La vida les ha resultado feliz tras un pasado lejano cuando ambos no andaban precisamente en la abundancia. Javier, ganándose malamente a la vida como actor erótico en fiestas de despedidas de mujeres solteras, que le metían algunos billetes en sus calzoncillos. Y Penélope ayudando a Encarna Sánchez, que así se llamaba su madre, como la locutora, en su peluquería de Alcobendas. Hoy en día, a nombre del matrimonio disponen de un chalé de lujo en la urbanización madrileña de Valdelagua, en San Agustín de Guadalix, de un lujoso piso de él en el barrio de Salamanca, ático de 350 metros cuadrados, una casa en las Bahamas edificada con troncos de palmeras, y me figuro que alguna otra vivienda en Los Ángeles, donde viven parte del año. Penélope, a la que por aquellos lares sus colegas conocen por el apelativo de "Pé", ya compró una mansión cercana a Sunset Boulevard, que le costó tres millones seiscientos cincuenta mil dólares y tuvo que vender en 2011 perdiendo un millón en el envite. Varios coches de su propiedad y un avión privado que, si no de su propiedad, al menos usan de vez en cuando. Es decir: son millonarios aunque se disfracen de pobrecitos a la hora de manifestarse en actividades izquierdistas. Mamá Pilar Bardem ya adiestró en esas lides a Javier, desde que éste era jovencito y aprendió a elevar el brazo correspondiente con el puño cerrado.

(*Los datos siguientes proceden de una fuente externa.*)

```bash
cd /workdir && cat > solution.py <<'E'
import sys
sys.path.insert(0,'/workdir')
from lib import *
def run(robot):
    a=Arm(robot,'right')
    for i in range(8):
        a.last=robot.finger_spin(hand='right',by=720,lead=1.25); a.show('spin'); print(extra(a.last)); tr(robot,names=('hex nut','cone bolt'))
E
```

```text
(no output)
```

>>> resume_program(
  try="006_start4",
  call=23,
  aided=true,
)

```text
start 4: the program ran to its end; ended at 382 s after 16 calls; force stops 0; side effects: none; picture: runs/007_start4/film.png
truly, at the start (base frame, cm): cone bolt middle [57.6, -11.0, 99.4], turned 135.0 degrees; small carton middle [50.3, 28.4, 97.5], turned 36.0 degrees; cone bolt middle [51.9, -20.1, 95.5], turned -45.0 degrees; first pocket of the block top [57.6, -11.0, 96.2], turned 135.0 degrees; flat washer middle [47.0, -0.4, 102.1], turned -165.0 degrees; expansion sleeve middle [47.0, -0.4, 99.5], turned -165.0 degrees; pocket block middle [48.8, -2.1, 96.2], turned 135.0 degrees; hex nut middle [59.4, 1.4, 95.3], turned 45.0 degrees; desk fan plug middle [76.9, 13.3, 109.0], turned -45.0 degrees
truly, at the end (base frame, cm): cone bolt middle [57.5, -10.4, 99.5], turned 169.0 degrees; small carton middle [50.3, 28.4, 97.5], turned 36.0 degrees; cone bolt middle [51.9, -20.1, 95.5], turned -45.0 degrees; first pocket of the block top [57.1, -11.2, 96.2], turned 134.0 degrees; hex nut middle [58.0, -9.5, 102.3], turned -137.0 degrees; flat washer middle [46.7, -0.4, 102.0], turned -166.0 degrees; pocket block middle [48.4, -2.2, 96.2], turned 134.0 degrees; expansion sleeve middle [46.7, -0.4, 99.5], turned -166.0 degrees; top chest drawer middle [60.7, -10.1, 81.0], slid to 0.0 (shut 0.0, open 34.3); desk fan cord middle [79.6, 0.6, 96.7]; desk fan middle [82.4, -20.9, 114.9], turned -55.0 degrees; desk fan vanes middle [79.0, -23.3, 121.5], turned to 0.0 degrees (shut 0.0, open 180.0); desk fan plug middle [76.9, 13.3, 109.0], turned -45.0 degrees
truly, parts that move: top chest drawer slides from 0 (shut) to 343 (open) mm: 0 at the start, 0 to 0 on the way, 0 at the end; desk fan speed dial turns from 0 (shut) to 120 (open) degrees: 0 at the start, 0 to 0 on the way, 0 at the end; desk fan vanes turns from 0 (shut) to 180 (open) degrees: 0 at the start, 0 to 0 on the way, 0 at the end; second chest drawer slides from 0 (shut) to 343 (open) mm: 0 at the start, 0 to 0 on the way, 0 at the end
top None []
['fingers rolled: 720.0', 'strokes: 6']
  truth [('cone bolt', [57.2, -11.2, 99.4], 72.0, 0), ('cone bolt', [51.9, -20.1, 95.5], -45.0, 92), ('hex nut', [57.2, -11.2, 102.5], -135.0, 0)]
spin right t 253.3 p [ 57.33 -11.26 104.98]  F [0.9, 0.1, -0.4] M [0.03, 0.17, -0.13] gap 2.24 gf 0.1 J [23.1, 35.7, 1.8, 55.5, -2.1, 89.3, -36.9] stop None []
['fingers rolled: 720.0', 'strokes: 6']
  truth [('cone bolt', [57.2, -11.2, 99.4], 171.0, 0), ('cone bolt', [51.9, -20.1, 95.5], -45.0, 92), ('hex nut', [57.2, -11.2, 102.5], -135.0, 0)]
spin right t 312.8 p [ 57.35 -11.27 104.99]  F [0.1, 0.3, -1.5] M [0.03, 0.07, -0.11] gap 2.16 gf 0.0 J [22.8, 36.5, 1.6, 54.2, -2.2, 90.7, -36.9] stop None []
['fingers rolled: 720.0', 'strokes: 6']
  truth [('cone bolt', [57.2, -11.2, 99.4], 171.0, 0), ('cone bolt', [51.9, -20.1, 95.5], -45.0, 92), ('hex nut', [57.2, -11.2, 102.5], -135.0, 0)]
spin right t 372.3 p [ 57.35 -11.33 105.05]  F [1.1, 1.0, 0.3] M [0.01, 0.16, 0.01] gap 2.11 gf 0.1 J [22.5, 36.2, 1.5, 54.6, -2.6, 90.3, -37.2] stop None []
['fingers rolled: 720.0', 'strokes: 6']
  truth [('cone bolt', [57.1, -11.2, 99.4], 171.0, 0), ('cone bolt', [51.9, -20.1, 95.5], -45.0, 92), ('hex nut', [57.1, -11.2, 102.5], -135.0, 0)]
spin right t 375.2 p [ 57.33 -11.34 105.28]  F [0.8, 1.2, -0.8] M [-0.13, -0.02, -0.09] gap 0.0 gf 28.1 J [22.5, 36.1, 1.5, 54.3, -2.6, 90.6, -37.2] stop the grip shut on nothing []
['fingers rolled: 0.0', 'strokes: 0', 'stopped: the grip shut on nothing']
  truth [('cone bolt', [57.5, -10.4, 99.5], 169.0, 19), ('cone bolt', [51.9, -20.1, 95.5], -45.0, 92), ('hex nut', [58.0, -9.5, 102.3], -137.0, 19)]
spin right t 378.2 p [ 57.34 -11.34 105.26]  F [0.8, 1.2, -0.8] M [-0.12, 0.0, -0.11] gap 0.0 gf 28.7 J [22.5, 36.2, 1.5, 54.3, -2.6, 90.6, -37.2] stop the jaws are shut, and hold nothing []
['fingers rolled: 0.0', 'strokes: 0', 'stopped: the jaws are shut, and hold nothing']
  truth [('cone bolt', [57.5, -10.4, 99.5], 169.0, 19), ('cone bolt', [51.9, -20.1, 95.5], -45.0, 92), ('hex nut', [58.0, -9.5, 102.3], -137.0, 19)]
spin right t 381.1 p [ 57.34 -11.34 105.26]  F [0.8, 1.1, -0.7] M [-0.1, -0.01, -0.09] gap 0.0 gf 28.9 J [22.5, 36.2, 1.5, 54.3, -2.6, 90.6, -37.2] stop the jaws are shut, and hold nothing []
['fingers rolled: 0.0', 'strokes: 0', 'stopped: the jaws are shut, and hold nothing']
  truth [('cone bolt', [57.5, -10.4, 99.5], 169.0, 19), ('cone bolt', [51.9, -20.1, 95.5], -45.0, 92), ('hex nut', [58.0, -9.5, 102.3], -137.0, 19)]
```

Lo de llamarse Penélope sorprende a quienes no recuerdan a la heroína que esperaba, tejiendo y desafiando el reloj de arena del tiempo la llegada de Ulises. Y que Augusto Algueró y Joan Manuel Serrat rescataron para crear una hermosa melodía. Bailando al compas de sus notas, el modesto empleado de un concesionario de coches, extremeño afincado en Alcobendas, llamado Eduardo Cruz, con una avispada andaluza, la peluquera Encarna Sánchez, se enamoraron, se casaron y tuvieron tres hijos, un varón y dos niñas. La mayor, sería cristianada como Penélope. Y hoy es nuestra admirada estrella del cine. Como es natural, esa canción ha presidido siempre su vida. Y cuando tuvo oportunidad, combinó con Serrat la oportunidad de interpretarla juntos. Eso sucedió en una curiosa grabación con fines benéficos que realizaron para la Fundación Sobera, el disco "Voices of hope", que pueden encontrar en YouTube.